Donna Dodson graduated cum laude from Wellesley College in 1990 with a Bachelor of Arts. Her pre-med studies and her passion for Egyptian art led her to study sculpture with Joseph Wheelwright at his studio in Boston in 1995. She continued her studies in sculpture with Peter Haines at his studio in Cambridge by learning how to abstract and resolve forms. Since 2000, Dodson has been honored with solo shows in New York, New Hampshire, Vermont, Kansas, Rhode Island and Massachusetts. Dodson enjoys public speaking, and has been a guest speaker in conferences, panels and forums at the University of Rhode Island, Pittsburg State University, School of Visual Art and Stonehill College. She is a member of the International Sculpture Center, National Association of Women Artists and the Women’s Caucus for Art. In May 2007 she started the Art Salon Boston at her studio in Jamaica Plain to meet artists of all disciplines and host monthly conversations on topics of interest to artists in Boston and beyond. Learn more on her blog.

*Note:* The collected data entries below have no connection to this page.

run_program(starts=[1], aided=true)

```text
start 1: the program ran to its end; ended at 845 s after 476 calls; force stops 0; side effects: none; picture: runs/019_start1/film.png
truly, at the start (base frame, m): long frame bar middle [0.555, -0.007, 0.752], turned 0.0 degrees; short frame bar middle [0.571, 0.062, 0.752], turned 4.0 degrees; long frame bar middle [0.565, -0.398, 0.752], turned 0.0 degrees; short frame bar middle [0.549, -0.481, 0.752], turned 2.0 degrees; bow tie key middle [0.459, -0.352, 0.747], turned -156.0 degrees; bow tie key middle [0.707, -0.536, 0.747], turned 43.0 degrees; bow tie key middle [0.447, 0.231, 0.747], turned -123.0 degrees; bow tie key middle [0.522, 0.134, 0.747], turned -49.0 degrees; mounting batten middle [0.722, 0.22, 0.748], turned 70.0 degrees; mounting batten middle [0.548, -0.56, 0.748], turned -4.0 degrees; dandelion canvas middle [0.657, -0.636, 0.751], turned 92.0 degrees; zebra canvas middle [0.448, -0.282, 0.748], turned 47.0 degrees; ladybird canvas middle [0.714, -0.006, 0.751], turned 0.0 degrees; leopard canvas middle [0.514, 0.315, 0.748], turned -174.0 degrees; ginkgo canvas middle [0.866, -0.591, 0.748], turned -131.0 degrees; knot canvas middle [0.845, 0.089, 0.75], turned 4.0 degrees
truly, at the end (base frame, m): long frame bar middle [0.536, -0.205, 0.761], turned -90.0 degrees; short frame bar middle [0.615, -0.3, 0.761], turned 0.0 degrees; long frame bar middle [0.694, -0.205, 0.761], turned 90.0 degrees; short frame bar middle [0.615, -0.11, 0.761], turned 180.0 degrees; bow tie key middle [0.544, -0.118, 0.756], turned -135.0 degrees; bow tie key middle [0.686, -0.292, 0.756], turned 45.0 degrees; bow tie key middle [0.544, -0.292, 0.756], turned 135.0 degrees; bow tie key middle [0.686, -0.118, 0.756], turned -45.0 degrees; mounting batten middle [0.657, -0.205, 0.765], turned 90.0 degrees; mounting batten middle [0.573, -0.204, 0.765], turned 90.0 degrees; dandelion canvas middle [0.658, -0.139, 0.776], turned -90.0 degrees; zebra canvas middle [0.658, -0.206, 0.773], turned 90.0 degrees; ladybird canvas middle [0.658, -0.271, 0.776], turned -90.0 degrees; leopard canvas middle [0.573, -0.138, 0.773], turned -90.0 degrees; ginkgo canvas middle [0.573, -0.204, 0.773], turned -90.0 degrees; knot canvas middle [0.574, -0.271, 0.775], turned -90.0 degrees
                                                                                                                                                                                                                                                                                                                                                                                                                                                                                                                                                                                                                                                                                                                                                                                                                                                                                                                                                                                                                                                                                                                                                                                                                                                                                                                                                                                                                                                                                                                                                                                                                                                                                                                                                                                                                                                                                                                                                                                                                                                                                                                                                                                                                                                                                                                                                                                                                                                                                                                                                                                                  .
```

Andy Moerlein is a nationally exhibited sculptor. His work has been shown in museums, sculpture gardens, and galleries from Alaska to New York. Mr. Moerlein has an extensive resume of public art works. This past summer, his installations graced Downtown Ithaca NY, Mill Brook Gallery and Sculpture Garden, the Riverway Park in Brookline MA, Main Street in Stockbridge MA, Elm Park in Worcester MA, and Ehva Gallery in Provencetown MA. Mr. Moerlein’s installation work has also been featured indoors at venues such as the Johnson Museum, Ithaca NY, the Hood Museum, Hanover NH, the Currier Museum, Concord NH, the Everson Museum, Syracuse NY and a variety of private galleries and college art settings. His smaller models and indoor work were featured in two late summer shows. In August Moerlein showed a large body of new work at the Windsor Whip Works Gallery, Windsor NY and then in September he had a solo exhibit at New Hampton School in NH.
He has been an arts advocate, gallery director, educator, and professional juror for over 30 years. He has curated shows in Bend, OR; Rochester, NY; Brockport, NY; Ithaca, NY; and Manchester, NH. His articles and reviews have been published in numerous regional newspapers and arts magazines. He has been a teacher and gallery director at the Derryfield School in Manchester NH for 15 years. Moerlein holds a BA from Dartmouth College and an MFA from Cornell University. He lives in Bow, NH. Read the latest on his blog.
The Moose Myth is based on the poem at the right and the explaination below. There is a story told of twin moose brothers, each robust and noble, who shared the Northern Kingdom. One fine day they met in a glade and neither would yield. They charged and impacted with a resounding crash of angry power. In the ensuing battle they entangled antlers in a death lock. Unable to separate, they continued to battle. After days of throwing their enmeshed antlers and bodies about, unable to eat or drink, exhausted, they were on the brink of death. A small child came upon the feuding but now feeble twins and offered to free them, but only if they would promise to live in peace. They thankfully accepted the offer. Freed, the twins stood on two feet in honor of their human friend and lived their lives striving to solve conflicts with negotiation and compromise. They agreed that one would live by the sea and rule over the Portsmouth waterfront and all the bridges and seaways linking NH to the world. The other mighty moose would rule inland, near the confluence of the Nashua and Merrimack Rivers, majestically protecting the vital and diverse city of Nashua.
“Moose Myth has gone to moose heaven….. but it was beautiful while it lasted.”